As $$V = \frac 43 \pi r^3,$$ this makes $V$ directly proportional to $R^2$. Also, as the nucleon number increases, the mass also increases and as the masses of protons and neutrons are similar you could say that the mass of the nucleon is directly proportional to the nucleon number.
If you put all of this together, you get the mass of the nucleon being directly proportional to the volume where the constant is the density.
Thus, that is why the density is constant for all nuclei?
 A: Indeed, this is a non-trivial fact about the nuclei, as opposed to atoms. The atoms are held together by the Coulomb forces, and their density increases (i.e. they become more compact) as the charge of the nucleus and the number of electrons increase.
A: Density is $$\rho = \frac mV$$
Expressing for nuclei mass and volume, gives :
$$ \rho = \frac{A\,\mu}{4/3 \,\pi \left(r_o A^{1/3}\right)^3} $$
Simplifying gives :
$$ \rho = \frac{\mu}{4/3 \,\pi~ r_o^3 } $$
Where $r_o = 1.25 ~\text{fm}$ and $\mu$ is typical nucleon mass.
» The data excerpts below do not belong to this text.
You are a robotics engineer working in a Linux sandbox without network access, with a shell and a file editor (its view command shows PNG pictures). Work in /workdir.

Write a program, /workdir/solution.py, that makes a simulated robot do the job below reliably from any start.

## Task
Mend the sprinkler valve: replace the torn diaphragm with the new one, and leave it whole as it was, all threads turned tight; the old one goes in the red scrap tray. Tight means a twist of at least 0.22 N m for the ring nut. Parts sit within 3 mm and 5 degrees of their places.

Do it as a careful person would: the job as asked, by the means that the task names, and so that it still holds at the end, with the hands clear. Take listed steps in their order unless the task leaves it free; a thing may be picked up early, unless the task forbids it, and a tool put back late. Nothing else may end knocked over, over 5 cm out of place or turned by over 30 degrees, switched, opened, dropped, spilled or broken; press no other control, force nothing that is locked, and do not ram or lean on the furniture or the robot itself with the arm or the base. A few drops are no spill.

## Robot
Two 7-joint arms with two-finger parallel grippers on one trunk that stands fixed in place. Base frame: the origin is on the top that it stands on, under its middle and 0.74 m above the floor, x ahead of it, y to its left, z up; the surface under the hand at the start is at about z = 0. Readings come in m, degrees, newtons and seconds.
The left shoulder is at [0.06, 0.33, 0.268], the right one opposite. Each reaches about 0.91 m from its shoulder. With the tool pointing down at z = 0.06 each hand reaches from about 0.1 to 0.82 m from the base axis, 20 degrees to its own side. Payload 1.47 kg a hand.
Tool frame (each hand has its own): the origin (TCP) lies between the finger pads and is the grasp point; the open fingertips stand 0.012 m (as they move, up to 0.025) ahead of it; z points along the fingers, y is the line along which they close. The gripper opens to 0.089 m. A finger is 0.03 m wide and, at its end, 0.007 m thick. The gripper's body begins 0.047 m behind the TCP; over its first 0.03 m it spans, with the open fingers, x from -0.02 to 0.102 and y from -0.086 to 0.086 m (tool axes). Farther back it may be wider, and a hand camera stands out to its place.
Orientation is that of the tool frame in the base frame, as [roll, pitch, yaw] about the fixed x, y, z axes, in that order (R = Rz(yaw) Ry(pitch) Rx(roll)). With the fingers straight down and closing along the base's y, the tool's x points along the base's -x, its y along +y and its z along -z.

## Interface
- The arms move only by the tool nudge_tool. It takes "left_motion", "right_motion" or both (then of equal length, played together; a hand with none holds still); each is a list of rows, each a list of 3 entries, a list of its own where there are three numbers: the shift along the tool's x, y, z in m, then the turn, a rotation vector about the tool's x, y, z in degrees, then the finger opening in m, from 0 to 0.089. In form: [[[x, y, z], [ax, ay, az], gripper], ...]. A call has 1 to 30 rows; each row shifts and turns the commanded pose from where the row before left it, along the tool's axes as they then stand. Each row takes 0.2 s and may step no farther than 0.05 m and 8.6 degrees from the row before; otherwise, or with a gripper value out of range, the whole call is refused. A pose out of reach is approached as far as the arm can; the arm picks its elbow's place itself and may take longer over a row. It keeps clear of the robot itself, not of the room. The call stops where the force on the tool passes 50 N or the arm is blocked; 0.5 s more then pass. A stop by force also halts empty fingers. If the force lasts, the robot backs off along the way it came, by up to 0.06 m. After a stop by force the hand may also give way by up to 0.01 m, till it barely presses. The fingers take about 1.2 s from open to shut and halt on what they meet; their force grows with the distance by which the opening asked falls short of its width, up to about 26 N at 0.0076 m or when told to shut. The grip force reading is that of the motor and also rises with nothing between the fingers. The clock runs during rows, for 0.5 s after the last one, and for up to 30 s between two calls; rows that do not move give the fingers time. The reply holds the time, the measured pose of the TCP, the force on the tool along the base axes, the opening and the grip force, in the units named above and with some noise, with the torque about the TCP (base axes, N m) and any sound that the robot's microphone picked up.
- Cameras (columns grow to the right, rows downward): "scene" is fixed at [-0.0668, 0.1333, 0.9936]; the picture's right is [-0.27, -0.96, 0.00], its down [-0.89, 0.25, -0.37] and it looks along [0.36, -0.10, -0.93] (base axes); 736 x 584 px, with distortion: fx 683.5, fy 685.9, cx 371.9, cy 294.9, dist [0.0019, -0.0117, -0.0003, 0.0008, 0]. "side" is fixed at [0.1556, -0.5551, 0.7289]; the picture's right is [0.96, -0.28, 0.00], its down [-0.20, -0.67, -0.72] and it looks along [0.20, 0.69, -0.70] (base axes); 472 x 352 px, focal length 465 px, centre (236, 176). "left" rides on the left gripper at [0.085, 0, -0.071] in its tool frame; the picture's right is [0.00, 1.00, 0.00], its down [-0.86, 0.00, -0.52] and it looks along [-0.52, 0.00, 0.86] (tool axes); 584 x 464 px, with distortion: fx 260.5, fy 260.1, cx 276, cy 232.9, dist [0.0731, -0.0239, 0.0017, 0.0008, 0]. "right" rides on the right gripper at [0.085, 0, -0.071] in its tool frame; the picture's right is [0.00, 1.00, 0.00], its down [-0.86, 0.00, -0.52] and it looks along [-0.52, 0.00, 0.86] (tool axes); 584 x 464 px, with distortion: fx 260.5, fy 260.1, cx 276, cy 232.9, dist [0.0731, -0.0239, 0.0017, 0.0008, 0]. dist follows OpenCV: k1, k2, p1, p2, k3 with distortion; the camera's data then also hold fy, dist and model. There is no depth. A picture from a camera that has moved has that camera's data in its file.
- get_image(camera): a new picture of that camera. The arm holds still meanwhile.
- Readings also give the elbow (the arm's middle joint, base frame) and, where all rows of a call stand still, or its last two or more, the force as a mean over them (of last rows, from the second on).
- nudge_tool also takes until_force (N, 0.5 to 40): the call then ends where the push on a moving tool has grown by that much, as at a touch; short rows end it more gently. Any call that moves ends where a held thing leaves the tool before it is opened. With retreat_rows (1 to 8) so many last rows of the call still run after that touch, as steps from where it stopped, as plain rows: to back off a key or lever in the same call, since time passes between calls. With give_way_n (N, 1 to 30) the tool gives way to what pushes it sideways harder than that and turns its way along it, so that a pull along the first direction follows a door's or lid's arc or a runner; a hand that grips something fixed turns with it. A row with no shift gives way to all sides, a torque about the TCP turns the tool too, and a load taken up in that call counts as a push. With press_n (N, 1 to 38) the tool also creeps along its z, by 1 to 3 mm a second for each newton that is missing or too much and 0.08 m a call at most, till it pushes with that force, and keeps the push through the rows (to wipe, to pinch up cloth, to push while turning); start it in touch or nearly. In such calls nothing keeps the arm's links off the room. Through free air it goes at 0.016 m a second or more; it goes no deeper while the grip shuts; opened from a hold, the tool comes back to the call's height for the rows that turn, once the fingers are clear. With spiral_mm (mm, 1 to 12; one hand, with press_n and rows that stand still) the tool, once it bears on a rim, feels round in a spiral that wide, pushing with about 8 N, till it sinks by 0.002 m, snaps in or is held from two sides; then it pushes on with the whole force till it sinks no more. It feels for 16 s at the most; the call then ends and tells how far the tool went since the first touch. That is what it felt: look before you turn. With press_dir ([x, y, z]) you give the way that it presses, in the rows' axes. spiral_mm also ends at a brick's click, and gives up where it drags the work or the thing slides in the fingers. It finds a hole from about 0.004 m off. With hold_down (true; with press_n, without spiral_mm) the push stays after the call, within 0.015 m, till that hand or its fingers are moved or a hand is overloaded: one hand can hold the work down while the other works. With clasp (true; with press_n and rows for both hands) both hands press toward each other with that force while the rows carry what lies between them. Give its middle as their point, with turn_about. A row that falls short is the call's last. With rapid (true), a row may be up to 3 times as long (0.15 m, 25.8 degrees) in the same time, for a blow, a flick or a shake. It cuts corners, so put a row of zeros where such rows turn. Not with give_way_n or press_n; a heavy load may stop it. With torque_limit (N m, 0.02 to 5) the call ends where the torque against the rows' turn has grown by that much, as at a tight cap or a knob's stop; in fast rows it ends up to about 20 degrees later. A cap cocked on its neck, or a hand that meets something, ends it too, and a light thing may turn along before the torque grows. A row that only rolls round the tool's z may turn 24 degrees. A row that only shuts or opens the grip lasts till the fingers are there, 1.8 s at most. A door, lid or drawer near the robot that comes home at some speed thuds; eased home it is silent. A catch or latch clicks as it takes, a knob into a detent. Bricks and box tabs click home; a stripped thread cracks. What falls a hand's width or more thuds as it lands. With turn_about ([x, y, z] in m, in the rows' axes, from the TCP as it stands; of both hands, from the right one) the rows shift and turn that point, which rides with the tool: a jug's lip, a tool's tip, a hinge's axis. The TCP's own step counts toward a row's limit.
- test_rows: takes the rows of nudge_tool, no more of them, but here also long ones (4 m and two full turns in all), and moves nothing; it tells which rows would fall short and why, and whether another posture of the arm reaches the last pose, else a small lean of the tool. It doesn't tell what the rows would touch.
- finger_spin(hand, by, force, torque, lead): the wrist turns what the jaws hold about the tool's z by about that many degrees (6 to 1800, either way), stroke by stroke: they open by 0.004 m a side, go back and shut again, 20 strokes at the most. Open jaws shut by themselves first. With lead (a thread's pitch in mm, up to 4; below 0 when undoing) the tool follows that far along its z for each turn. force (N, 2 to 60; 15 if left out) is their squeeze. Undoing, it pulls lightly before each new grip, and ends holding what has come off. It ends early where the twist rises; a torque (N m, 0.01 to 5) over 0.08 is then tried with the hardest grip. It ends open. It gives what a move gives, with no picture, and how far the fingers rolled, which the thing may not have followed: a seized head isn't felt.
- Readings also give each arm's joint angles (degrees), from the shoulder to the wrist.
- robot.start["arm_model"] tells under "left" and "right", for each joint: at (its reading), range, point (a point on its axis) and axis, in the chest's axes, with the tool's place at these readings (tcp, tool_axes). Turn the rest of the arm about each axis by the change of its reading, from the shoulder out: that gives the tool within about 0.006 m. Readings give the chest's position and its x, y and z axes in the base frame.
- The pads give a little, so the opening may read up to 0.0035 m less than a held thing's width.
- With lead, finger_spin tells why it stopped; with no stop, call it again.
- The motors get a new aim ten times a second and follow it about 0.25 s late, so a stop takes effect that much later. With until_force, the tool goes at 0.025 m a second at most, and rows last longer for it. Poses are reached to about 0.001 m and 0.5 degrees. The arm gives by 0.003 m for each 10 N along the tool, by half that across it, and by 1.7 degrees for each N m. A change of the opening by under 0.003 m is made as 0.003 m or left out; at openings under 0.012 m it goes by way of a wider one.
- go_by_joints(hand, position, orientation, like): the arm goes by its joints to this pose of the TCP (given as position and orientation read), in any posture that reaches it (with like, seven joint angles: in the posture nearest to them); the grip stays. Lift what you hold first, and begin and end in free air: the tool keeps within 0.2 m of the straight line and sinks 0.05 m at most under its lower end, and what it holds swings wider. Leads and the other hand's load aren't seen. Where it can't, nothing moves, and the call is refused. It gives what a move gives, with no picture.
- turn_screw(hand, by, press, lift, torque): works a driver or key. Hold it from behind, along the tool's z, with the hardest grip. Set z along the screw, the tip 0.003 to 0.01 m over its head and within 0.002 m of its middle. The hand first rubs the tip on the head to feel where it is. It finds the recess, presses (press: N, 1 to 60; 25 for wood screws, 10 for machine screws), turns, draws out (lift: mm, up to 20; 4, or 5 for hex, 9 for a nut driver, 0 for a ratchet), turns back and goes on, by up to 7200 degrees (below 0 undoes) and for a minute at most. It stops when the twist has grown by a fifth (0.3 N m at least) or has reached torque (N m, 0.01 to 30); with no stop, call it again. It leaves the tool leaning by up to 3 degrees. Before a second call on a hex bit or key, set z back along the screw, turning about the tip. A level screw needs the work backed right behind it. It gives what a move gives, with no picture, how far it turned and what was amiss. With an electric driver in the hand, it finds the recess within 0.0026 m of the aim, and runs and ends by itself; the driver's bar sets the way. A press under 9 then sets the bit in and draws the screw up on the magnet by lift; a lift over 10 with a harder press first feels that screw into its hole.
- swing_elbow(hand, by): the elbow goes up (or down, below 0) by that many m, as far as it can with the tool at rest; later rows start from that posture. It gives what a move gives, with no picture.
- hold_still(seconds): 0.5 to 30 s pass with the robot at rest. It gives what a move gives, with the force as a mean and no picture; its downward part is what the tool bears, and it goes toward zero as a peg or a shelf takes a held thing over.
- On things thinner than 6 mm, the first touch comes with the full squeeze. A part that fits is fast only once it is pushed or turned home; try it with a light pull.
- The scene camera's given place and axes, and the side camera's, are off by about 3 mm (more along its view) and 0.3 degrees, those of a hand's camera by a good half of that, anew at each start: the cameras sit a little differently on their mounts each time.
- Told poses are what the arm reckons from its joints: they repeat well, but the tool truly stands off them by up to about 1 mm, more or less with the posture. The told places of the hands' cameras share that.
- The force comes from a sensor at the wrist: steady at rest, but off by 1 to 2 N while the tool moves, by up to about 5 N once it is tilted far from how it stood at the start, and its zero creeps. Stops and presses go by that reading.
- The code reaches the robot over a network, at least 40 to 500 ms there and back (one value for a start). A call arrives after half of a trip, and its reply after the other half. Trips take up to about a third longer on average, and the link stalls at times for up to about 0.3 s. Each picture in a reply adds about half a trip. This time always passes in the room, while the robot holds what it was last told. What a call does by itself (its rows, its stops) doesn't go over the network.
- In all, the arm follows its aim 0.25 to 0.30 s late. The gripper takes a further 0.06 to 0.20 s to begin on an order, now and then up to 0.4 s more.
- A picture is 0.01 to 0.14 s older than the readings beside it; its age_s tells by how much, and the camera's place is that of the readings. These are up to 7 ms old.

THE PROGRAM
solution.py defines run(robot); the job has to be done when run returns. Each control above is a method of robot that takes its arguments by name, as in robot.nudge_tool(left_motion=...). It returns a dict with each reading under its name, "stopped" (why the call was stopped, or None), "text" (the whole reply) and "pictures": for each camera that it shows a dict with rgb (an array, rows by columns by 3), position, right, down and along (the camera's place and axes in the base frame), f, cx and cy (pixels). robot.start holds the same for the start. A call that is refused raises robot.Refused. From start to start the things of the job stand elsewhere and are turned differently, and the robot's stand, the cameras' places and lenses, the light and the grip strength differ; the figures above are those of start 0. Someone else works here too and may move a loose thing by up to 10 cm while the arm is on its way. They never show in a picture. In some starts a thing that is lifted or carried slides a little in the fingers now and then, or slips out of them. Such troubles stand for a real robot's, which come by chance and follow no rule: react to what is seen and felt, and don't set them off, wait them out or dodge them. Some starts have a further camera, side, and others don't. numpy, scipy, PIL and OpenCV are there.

Thus nuclei density is constant.
A: Yes, the nuclear density is approximately constant with nucleon number. Expanding on Vadim's answer, perhaps I can explain why this is somewhat intuitive.
Nucleons are held together by the residual strong force, which is attractive between nucleons and mediated by massive pions. As as result, it has limited range such that nucleons only feel the pull of their nearest neighbours (and to a much lesser extent their next-to-nearest neightbours). Consequently, we expect that we can keep adding nucleons to the nucleus without it increasing in density, as the inner nucleons do not attract the outer nucleons, which would in turn lead to a more compact (and hence more dense) nucleus.
Now in practice, one should expect that the nuclear density will in fact decrease slightly with radius, as the repulsive (electromagnetic) force between protons in the nucleus has an infinite range.
If instead the nucleus were made of nucleons held together by an infinite range, attractive force, then we would expect the density to increase with nucleon number.